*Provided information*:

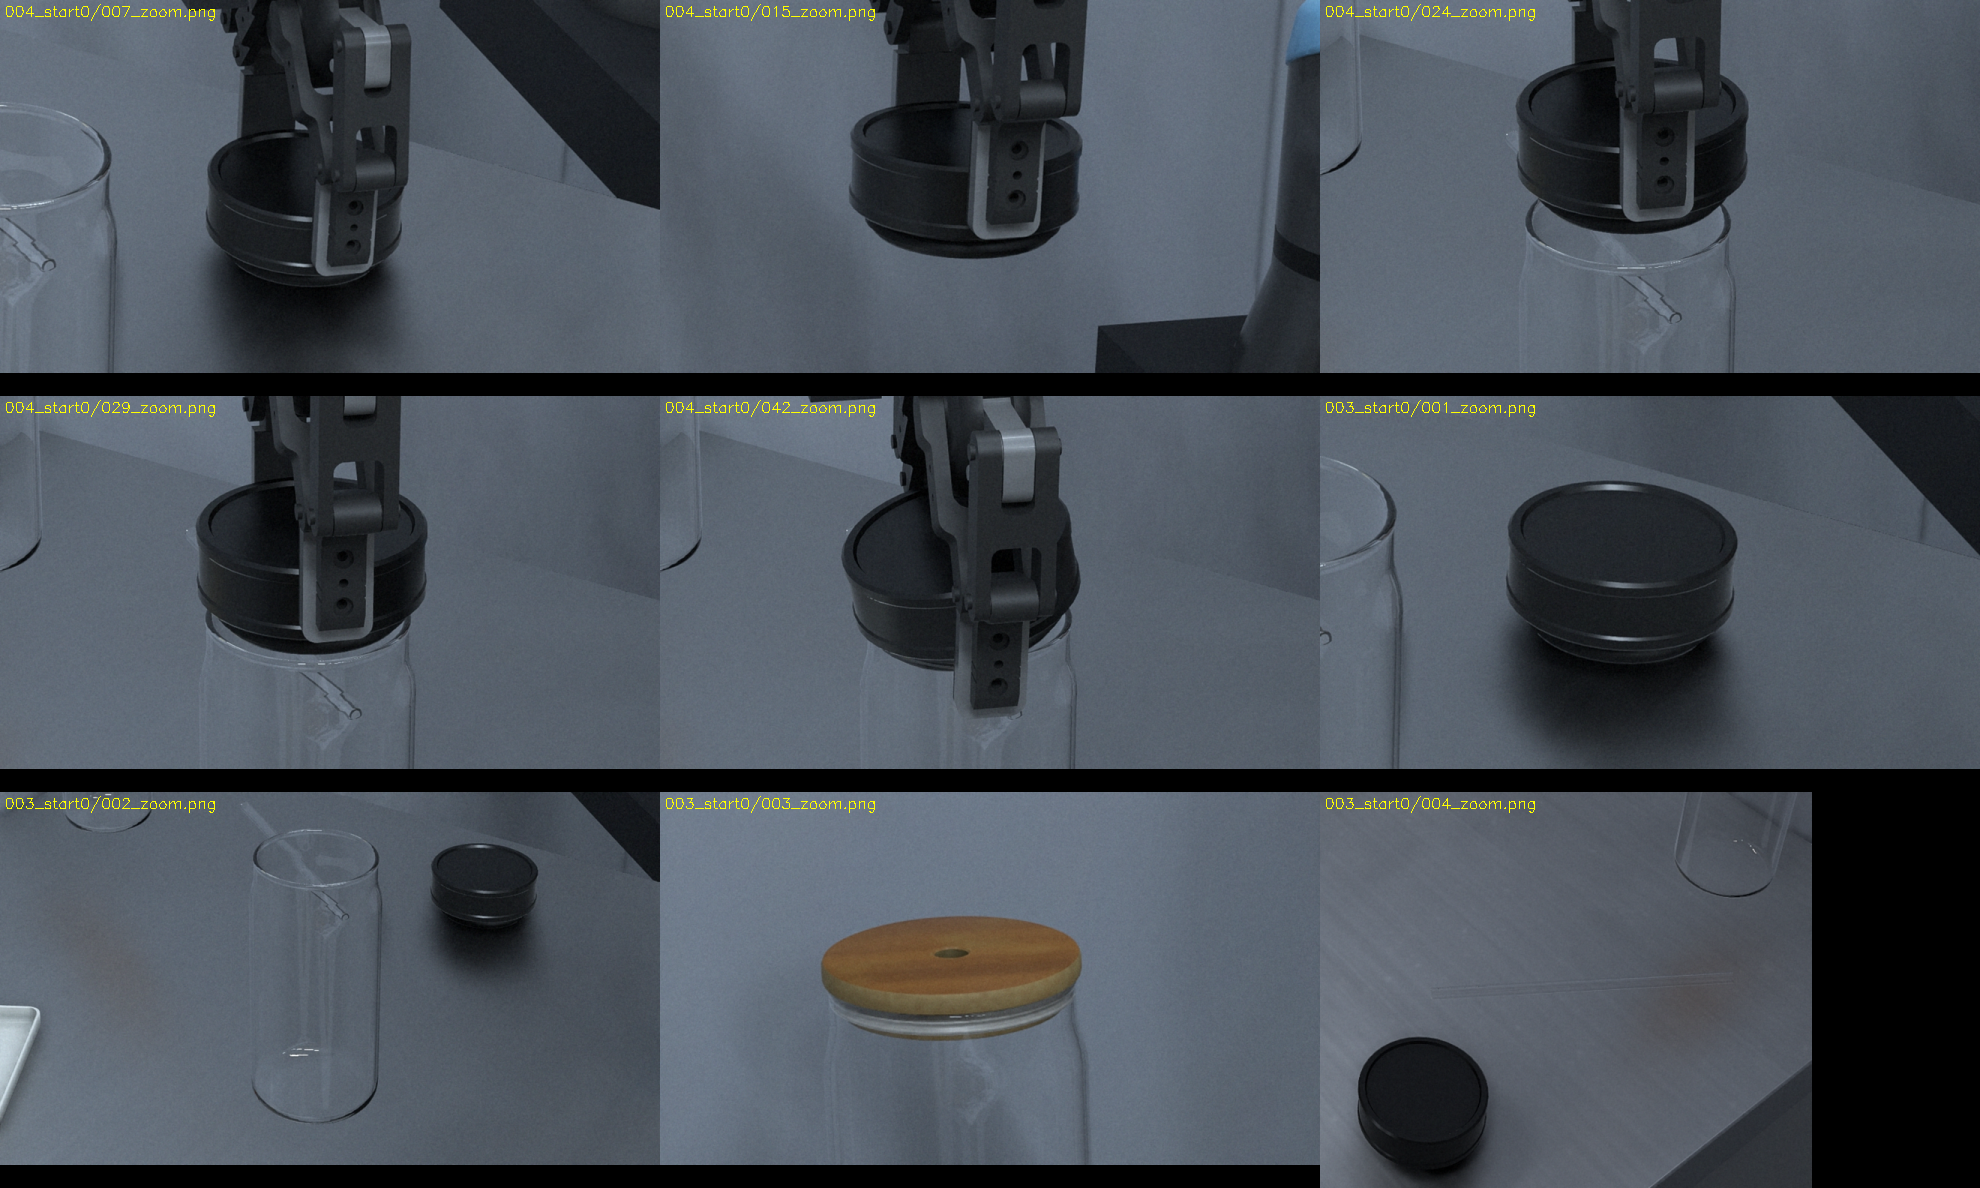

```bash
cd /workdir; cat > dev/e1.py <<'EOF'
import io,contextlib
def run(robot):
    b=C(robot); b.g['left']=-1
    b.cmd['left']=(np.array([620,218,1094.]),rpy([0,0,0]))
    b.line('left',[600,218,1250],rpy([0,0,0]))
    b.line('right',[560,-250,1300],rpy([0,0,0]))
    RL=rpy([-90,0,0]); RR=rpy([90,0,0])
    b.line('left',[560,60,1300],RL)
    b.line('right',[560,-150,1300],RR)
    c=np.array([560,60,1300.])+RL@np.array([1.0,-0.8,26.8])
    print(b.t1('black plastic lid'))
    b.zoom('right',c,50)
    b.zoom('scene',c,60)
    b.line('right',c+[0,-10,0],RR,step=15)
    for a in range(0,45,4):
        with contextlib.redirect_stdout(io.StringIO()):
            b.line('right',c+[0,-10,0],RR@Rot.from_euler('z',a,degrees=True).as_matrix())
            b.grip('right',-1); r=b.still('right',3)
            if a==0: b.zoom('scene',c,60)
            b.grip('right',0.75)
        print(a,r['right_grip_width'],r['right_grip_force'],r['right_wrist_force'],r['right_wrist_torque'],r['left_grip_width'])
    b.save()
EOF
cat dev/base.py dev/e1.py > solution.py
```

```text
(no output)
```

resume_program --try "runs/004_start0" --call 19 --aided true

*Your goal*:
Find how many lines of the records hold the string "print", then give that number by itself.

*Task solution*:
2